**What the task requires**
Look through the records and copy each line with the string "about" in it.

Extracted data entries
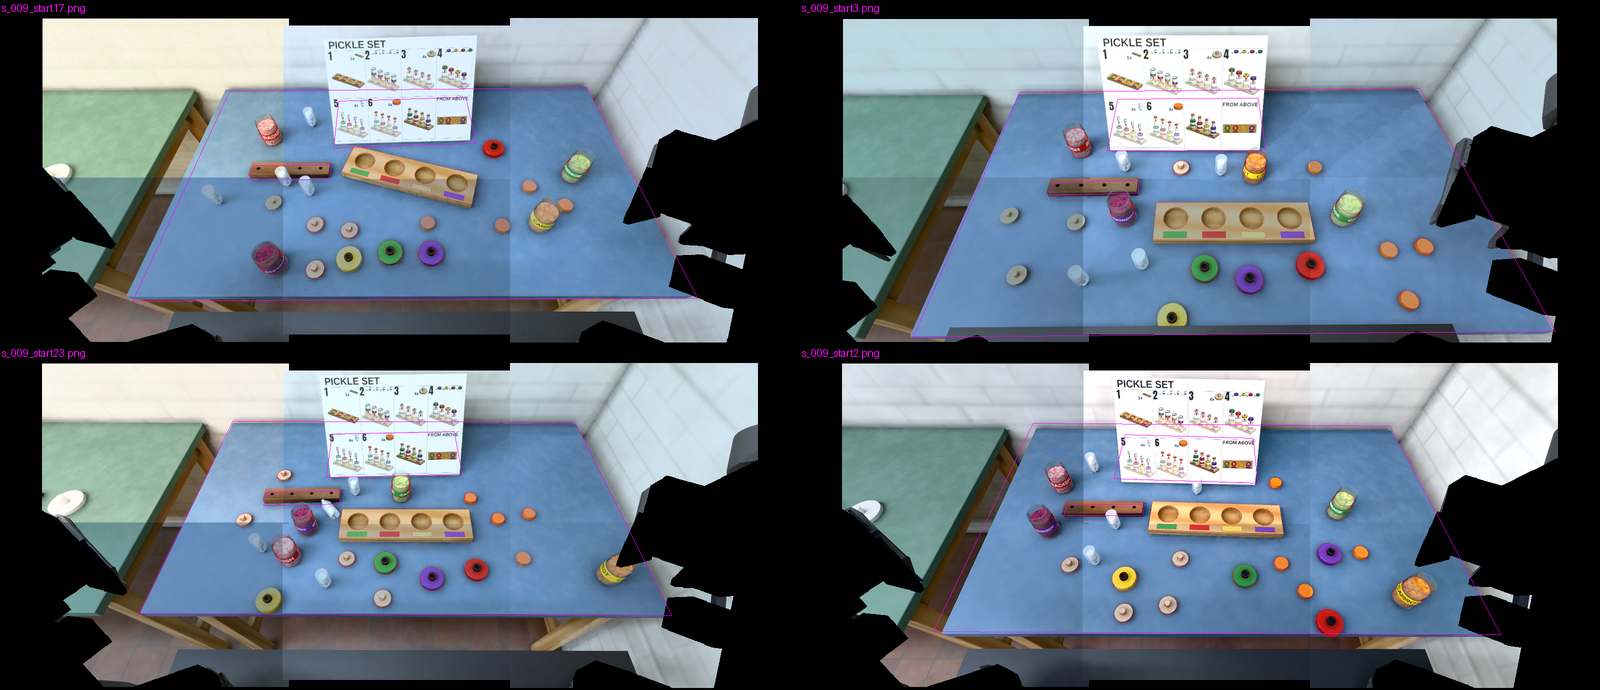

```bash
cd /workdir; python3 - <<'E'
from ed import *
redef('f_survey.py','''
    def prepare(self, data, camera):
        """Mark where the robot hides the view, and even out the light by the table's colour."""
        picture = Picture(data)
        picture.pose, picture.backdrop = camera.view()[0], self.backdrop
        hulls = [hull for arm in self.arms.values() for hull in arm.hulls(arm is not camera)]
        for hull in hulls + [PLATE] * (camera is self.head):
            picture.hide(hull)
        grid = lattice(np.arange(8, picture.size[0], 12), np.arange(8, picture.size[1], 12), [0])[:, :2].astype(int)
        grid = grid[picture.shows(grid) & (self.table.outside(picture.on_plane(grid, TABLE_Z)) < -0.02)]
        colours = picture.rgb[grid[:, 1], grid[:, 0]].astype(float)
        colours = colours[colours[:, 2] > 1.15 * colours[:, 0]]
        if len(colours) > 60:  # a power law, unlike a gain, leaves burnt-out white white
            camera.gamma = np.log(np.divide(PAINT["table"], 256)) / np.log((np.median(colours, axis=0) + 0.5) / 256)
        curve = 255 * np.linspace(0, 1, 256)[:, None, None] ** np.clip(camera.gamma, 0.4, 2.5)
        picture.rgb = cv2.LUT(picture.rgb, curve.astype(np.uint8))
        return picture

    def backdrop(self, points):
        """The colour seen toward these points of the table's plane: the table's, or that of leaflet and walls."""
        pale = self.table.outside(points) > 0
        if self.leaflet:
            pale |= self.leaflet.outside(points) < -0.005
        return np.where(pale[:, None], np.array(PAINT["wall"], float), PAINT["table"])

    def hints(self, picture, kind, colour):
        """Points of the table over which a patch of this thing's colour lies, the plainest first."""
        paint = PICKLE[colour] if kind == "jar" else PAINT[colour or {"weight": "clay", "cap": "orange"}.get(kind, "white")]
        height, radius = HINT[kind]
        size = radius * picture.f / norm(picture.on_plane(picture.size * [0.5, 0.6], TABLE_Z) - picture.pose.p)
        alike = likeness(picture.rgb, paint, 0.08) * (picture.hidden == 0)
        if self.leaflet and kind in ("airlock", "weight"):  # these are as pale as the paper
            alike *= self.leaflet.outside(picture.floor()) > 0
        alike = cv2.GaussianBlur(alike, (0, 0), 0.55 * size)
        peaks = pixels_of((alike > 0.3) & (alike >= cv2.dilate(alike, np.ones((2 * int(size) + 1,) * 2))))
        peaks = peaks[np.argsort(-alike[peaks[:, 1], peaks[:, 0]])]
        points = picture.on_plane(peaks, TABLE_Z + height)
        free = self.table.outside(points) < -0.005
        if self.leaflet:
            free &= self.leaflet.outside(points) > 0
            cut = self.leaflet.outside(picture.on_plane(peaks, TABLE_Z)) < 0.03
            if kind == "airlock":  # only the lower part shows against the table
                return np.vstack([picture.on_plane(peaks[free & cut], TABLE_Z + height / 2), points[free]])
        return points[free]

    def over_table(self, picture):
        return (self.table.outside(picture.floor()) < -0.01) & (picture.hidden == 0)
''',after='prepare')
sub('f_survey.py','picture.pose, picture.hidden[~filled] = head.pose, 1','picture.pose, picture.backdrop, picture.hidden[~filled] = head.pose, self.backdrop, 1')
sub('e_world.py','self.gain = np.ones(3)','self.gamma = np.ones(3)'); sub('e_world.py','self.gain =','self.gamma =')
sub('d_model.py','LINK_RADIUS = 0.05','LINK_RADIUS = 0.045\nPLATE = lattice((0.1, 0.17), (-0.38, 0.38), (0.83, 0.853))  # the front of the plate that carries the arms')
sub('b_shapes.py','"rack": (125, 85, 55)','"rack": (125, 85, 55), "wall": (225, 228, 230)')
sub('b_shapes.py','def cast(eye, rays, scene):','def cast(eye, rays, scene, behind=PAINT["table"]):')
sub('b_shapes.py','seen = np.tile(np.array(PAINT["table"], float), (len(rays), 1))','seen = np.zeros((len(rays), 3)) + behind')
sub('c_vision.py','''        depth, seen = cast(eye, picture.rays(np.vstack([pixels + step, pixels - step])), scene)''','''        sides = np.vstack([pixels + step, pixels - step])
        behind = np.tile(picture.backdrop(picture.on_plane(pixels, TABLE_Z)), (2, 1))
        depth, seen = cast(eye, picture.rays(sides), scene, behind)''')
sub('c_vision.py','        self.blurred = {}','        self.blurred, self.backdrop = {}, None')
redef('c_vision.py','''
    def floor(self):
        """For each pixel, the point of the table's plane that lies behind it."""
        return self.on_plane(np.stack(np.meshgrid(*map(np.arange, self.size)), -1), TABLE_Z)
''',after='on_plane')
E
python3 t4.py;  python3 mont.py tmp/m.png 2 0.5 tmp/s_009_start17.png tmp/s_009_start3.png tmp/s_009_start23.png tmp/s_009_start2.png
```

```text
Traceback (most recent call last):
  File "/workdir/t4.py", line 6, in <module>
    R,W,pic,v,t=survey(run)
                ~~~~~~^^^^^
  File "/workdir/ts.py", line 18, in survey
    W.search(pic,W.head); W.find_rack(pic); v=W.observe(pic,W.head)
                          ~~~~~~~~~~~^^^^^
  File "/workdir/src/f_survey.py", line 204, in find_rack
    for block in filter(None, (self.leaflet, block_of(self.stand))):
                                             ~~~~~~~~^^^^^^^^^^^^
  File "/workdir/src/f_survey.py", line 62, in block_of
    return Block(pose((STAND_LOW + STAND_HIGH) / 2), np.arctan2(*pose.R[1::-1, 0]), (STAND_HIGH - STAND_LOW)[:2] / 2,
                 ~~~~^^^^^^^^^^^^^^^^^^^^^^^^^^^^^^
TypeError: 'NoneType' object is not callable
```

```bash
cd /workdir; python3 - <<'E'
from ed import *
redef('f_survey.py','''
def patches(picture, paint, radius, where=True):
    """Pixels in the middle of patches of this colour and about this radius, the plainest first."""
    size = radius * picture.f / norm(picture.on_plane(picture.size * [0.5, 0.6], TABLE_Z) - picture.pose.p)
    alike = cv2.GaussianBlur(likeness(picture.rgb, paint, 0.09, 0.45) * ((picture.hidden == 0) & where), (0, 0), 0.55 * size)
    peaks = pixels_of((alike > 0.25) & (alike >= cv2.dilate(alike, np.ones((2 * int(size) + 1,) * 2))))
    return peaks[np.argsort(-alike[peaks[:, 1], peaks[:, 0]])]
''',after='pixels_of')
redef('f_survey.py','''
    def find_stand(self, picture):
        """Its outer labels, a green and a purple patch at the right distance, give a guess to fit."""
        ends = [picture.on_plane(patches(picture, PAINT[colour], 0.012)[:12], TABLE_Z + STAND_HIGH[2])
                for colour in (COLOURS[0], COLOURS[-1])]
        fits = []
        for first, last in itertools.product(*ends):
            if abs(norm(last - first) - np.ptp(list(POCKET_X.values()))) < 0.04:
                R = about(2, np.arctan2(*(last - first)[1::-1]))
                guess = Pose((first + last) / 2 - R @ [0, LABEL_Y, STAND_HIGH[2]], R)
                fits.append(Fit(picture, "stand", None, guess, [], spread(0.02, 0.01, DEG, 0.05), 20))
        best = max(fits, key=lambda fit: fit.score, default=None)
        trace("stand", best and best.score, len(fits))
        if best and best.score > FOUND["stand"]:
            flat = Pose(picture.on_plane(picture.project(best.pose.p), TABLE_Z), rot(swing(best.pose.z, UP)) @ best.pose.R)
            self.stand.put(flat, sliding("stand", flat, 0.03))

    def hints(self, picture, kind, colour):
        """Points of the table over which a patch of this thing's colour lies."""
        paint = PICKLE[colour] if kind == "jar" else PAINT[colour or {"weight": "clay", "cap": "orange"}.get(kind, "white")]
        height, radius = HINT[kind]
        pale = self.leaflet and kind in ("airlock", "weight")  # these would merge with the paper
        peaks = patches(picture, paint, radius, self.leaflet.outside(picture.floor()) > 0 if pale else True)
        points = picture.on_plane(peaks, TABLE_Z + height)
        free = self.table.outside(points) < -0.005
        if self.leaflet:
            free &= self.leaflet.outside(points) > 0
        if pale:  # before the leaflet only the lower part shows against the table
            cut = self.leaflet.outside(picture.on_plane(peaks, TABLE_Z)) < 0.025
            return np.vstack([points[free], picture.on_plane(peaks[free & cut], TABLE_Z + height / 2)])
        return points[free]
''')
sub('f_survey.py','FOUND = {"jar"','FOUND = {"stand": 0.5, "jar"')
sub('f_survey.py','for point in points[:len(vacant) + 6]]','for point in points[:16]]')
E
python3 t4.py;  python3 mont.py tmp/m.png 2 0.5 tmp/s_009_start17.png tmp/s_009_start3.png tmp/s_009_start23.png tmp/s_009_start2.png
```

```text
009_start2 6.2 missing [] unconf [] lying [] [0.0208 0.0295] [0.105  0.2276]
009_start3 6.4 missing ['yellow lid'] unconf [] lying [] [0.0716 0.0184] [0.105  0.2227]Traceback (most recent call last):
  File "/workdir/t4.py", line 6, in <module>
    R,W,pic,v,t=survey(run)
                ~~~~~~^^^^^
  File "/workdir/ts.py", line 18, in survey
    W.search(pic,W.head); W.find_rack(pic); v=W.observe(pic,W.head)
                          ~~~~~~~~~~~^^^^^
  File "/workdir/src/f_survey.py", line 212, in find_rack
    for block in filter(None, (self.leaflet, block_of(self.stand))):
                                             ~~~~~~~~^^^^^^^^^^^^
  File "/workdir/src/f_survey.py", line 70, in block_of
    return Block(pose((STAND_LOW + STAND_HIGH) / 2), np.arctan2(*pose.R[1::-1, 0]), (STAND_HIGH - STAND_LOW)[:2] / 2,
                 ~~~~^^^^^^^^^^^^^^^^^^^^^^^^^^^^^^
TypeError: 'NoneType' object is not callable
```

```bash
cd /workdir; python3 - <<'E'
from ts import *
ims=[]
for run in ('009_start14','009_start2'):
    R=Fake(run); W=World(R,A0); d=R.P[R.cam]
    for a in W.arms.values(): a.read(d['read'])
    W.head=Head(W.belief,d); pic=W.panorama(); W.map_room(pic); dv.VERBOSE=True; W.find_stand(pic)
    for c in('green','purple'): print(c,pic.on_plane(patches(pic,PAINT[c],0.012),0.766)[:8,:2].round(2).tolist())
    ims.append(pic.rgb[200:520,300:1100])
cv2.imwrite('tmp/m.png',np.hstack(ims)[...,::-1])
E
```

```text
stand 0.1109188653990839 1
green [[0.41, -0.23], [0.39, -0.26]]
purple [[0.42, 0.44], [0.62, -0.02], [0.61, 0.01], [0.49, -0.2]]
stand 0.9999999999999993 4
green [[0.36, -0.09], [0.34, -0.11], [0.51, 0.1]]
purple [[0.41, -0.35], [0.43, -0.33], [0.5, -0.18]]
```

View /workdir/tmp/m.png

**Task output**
    """Pixels in the middle of patches of this colour and about this radius, the plainest first."""
                R = about(2, np.arctan2(*(last - first)[1::-1]))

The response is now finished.